In recent decades, a person’s gait has developed into a reliable behavioral biometric trait. It has the benefit of being trackable at a distance and is nearly impossible to impersonate. Gait recognition relies on different modalities (sensor- and vision-based), which noticeably boosts the success and accuracy of the model. All in all, these recognition systems today involve a significant scope of research, and the interest in studying this method of authentication keeps increasing.
5. Hand vein capturing. Not only biometric fingerprinting but also palm or finger vein capturing is popular nowadays, especially in banking and financial applications. These systems look under the person’s skin, so to speak, and use infrared scanners for vein matching. Oxygen-poor blood in veins absorbs more infrared light than surrounding tissue so that vein patterns can be matched.
Hand veins are privacy-focused biometrics. Unlike fingerprints, vein geometry is nearly impossible to mock, and it cannot be stolen. Besides, it is one hundred percent contactless. Using a non-contact burst of infrared light, the technology maps internal vein structure, so there is no need to touch any sensors. For these and some more reasons, the vein biometrics market is forecast to generate over $1B annually by 2029, led by banking, financial services, and insurance.
6. Voice recognition. Voice ID can be a new security enhancement that makes it easier, faster, and safer to verify your identity. Checking voice biometrics can effectively serve as a second layer of the two- or multi-factor authentication. Today’s smartphones are generally suitable for recording a person’s voice for security-check. It can be, for example, a text-dependent algorithm that will use different phrases for user enrollment and recognition. Another method is to request a user to come up with a set of unique phrases and ask them to say one of those phrases out loud for their identity verification.
Each user has to be able to train the in-built voice recognition system by making several records of the same phrase. Then, the system’s recognition ability will improve, and it will be able to work for people in face masks or even biosafety suits.
Non-contact biometric identification systems will witness a broader use in the nearest future. And the diversity of biometrical data that can be used for identification purposes promises much more convenient and secure experiences for users.

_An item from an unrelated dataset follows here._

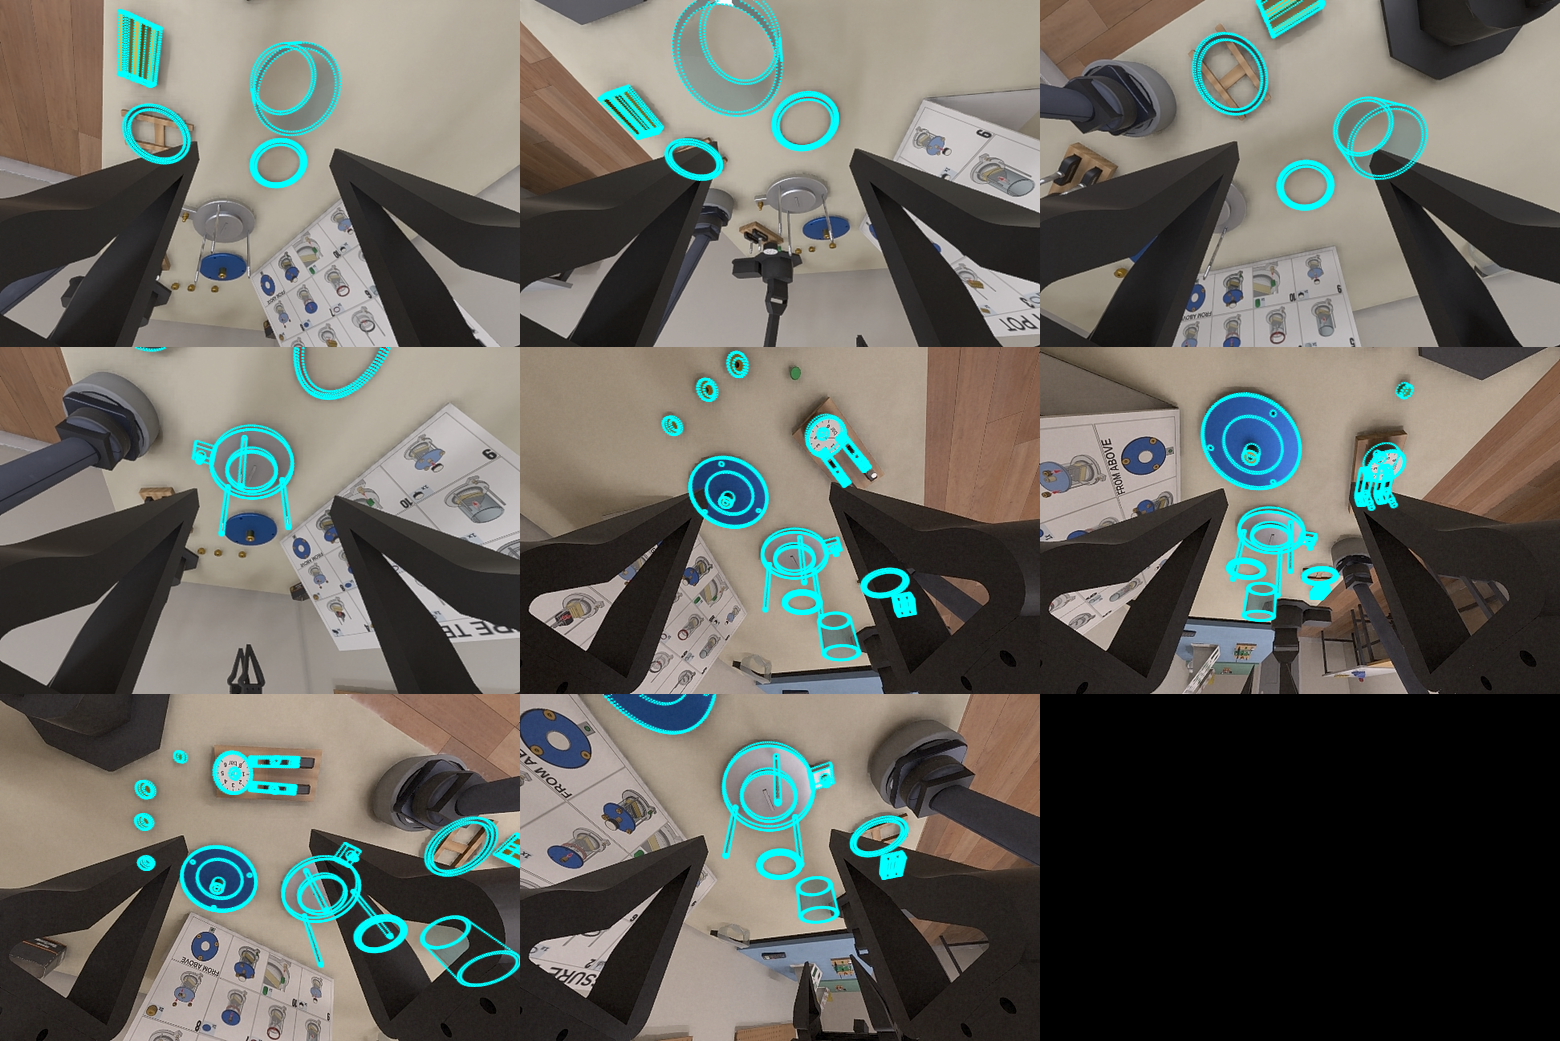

In this regard, many can wonder if the convenience outweighs the potential risks. Researchers are already working on so-called cancelable biometrics that will allow handling the issue of hacked biometrical data, which, unlike passwords, cannot be changed. Here the biometric data is encrypted before it’s stored. In a nutshell, this means that not one’s actual face is stored but a digitally altered version. If anyone hacks the system, one can delete their data and create a new biometric password.
Conclusion
Contactless biometric verification that enables user authorization without a human touching any machine sensors is a hot topic. Moreover, behavioral security technology and multi-factor authentication relying on non-contact biometrics are far more secure than the methods that we are used to. They have become a big point of attention to researchers in recent decades, and the interest continues to increase in light of recent events. This means there is a probability that contactless biometric systems will grow even more elaborate, and powered by better sensors, they will provide safer applications.
So, there is a lot to look out for to be in sync about the latest trends and developments in biometrics authentication technology. And we believe it will always be important for software providers to ensure convenience and security to people in the most up-to-date way.